Sur cette expérience, je me dis : L'homme est le résultat
du mouvement le plus étendu, la tortue n'est que celui d'une
vibration, mais la matière la plus brute fut la cause de l'un
et de l'autre3.
Les partisans de l'immortalité de l'âme, pour expliquer
le phénomène de l'homme, le douent d'une substance inconnue
; nous autres matérialistes, bien plus raisonnables sans doute,
nous ne considérons ses qualités que comme le résultat
de son organisation. Les suppositions tranchent bien des difficultés,
nous en convenons ; mais elles ne terminent pas les questions. Volant
au but d'un pas bien plus rapide, ce ne sont que des preuves que je
vous présente. Ce qu'il y a de particulier, c'est qu'aucun de
ces demi-philosophes ne s'accordent sur la nature de la substance immatérielle
qu'ils admettent ; la contrariété de leurs sentiments
serait même, il faut en convenir, l'un des plus forts arguments
que l'on pourrait leur faire ; mais, dédaignant de m'en servir,
je me livre plutôt à l'examen de la question qui fait de
l'âme une substance créée.
Mille pardons, mes amis, si dans le cours de cette dissertation je me
trouve contraint d'employer un moment l'admission de cet être
chimérique connu sous le nom de Dieu. Vous me rendez, j'espère,
assez de justice pour être bien convaincu que l'athéisme
étant le plus sacré de mes systèmes, ce ne peut
jamais être que par nécessité, et momentanément,
que je me sers de ces suppositions ; mais toutes les erreurs s'enchaînant
dans l'esprit de ceux qui les admettent, on est souvent obligé
de réédifier l'une pour combattre et dissiper l'autre.

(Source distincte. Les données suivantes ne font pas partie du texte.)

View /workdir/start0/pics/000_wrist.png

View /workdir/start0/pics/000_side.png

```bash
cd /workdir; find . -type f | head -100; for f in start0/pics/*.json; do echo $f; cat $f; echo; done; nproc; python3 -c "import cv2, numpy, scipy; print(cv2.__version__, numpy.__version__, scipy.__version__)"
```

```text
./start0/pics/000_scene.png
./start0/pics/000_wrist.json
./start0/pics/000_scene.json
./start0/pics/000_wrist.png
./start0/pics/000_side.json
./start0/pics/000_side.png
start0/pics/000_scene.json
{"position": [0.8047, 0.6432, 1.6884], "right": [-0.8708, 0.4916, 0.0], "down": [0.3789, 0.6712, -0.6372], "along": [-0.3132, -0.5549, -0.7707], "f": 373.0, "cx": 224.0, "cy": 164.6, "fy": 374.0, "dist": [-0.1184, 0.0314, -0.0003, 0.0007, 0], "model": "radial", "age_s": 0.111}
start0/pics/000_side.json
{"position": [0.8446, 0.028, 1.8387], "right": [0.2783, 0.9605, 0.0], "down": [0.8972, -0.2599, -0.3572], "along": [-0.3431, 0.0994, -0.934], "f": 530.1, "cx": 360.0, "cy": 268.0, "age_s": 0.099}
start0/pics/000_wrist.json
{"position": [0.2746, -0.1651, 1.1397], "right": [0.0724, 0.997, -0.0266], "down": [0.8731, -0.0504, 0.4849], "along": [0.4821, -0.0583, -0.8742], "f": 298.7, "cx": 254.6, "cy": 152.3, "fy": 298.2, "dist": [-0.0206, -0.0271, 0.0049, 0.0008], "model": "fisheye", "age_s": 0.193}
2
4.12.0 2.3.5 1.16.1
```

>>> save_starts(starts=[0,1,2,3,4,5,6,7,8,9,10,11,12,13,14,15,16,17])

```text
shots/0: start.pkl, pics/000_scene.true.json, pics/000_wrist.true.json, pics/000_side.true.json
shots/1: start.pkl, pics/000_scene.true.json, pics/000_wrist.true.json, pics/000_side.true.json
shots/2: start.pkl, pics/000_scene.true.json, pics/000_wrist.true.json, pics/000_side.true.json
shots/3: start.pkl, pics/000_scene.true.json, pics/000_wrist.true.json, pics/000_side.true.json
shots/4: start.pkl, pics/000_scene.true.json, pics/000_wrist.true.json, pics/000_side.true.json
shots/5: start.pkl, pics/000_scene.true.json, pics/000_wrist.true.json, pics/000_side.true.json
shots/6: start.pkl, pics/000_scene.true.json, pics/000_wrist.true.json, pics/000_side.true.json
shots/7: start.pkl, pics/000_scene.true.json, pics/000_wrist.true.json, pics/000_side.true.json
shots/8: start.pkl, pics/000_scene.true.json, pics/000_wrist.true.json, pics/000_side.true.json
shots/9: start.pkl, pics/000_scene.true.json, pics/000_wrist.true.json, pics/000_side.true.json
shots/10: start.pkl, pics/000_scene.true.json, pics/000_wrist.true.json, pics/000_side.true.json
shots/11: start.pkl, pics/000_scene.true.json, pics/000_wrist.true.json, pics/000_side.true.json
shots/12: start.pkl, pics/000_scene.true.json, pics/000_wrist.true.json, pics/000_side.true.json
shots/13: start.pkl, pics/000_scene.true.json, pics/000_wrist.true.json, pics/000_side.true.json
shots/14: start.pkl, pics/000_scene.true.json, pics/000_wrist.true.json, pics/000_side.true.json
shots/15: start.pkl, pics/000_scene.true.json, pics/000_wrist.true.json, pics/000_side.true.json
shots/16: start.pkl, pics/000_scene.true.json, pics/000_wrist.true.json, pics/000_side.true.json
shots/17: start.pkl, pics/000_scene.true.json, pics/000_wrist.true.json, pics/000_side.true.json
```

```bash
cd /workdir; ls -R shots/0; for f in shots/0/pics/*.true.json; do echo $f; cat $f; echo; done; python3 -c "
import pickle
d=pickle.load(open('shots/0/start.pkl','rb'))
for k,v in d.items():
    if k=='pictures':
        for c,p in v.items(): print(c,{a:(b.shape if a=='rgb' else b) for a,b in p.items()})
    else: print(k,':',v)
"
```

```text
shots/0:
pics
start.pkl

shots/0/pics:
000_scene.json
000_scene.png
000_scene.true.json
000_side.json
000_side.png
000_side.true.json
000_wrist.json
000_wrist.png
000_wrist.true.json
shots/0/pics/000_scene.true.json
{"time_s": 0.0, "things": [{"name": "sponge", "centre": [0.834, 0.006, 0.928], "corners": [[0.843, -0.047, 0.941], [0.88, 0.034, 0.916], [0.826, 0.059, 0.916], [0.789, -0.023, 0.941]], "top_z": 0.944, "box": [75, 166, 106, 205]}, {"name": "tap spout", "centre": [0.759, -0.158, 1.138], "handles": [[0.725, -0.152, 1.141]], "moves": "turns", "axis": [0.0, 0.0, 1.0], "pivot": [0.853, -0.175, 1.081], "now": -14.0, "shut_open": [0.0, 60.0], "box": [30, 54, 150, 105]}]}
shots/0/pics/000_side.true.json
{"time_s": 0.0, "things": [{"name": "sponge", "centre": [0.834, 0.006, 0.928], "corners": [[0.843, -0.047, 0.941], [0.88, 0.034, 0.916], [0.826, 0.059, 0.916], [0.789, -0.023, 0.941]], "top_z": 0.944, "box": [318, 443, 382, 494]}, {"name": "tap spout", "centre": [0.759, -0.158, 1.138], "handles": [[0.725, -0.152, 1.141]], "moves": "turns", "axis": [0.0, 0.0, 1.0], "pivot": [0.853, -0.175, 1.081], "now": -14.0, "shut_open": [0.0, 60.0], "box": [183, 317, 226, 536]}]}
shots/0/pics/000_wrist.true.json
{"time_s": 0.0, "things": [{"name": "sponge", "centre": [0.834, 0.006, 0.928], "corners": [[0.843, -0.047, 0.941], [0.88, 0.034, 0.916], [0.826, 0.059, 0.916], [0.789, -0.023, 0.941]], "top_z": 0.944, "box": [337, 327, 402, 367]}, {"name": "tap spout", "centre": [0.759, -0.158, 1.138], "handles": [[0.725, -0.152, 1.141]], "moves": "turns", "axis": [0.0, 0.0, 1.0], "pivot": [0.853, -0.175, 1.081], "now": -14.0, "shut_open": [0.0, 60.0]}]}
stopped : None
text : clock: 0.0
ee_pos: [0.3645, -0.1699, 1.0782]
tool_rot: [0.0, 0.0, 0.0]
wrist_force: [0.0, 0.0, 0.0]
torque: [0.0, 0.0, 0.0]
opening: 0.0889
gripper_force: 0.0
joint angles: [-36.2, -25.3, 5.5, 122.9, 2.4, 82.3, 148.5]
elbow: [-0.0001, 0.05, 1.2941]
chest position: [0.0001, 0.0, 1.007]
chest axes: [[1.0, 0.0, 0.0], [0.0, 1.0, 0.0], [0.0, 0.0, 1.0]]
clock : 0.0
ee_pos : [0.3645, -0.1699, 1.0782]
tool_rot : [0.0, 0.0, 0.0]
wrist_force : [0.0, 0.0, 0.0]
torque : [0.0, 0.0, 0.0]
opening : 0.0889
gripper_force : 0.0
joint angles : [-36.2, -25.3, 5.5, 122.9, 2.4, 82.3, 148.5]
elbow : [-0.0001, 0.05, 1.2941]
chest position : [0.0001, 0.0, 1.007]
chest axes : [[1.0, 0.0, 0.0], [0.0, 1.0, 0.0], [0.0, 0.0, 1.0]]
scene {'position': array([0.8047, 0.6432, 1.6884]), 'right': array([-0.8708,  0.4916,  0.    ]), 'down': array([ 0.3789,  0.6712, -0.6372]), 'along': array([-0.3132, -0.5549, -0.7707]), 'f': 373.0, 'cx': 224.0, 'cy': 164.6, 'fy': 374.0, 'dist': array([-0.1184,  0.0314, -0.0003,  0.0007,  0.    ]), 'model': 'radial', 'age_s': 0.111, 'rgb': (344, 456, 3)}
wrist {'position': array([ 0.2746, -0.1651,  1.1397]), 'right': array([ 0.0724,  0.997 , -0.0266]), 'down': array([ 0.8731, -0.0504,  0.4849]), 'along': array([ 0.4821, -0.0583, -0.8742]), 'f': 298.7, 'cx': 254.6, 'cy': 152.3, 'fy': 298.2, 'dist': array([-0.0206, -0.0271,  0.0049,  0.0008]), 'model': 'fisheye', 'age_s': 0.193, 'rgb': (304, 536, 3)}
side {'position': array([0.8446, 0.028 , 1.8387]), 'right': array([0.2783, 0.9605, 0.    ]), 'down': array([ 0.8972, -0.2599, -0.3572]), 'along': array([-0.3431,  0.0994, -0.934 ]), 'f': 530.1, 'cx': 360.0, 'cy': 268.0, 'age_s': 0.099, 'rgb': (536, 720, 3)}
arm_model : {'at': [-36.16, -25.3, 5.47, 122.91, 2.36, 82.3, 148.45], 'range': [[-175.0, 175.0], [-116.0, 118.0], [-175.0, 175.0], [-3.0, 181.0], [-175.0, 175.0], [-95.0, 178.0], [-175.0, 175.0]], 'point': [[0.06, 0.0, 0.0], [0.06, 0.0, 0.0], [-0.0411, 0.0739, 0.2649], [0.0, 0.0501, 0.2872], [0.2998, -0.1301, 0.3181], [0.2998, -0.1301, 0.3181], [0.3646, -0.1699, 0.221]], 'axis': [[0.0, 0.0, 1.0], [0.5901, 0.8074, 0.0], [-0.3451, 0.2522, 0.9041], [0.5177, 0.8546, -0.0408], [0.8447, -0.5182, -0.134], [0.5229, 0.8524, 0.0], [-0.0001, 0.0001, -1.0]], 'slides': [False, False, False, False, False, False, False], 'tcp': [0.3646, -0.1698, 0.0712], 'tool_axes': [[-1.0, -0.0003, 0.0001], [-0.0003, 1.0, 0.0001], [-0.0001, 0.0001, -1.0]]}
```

Je demande donc, d'après cette hypothèse de l'admission
d'un Dieu, ou ce Dieu a pu trouver l'essence de l'âme ? Il l'a
créée, me dites-vous. Mais cette création est-elle
possible ! Si Dieu existait seul, il occuperait tout, excepté
l'absurde néant. Dieu ennuyé du néant, a créé,
dit-on, la matière, c'est-à-dire, qu'il a donné
l'être au néant ; voilà donc tout occupé,
deux êtres remplissent tout l'espace : Dieu et la matière.
Si ces deux êtres remplissent tout, s'ils forment le tout, il
n'y a pas lieu à de nouvelles créations ; car il est impossible
qu'une chose soit et ne soit pas en même temps. L'esprit remplit
dès lors tout le vide métaphysique ; la matière
remplit physiquement tout le vide sensible ; donc plus de place pour
les êtres de nouvelle création, à quelque point
que l'on réduise leur existence. Ici l'on a recours à
Dieu, et l'on dit que ce Dieu reçoit en lui-même ces nouvelles
productions. Si Dieu a pu loger dans la sphère spirituelle de
son infinité spirituelle de nouvelles substances de même
nature, il s'ensuit clairement qu'il n'était pas une infinité
complète et parfaite, puisqu'il a souffert des additions ; qui
dit infinité, dit exclusion de toute limite ; or, un être
qui exclut toute limite, n'est point susceptible d'additions.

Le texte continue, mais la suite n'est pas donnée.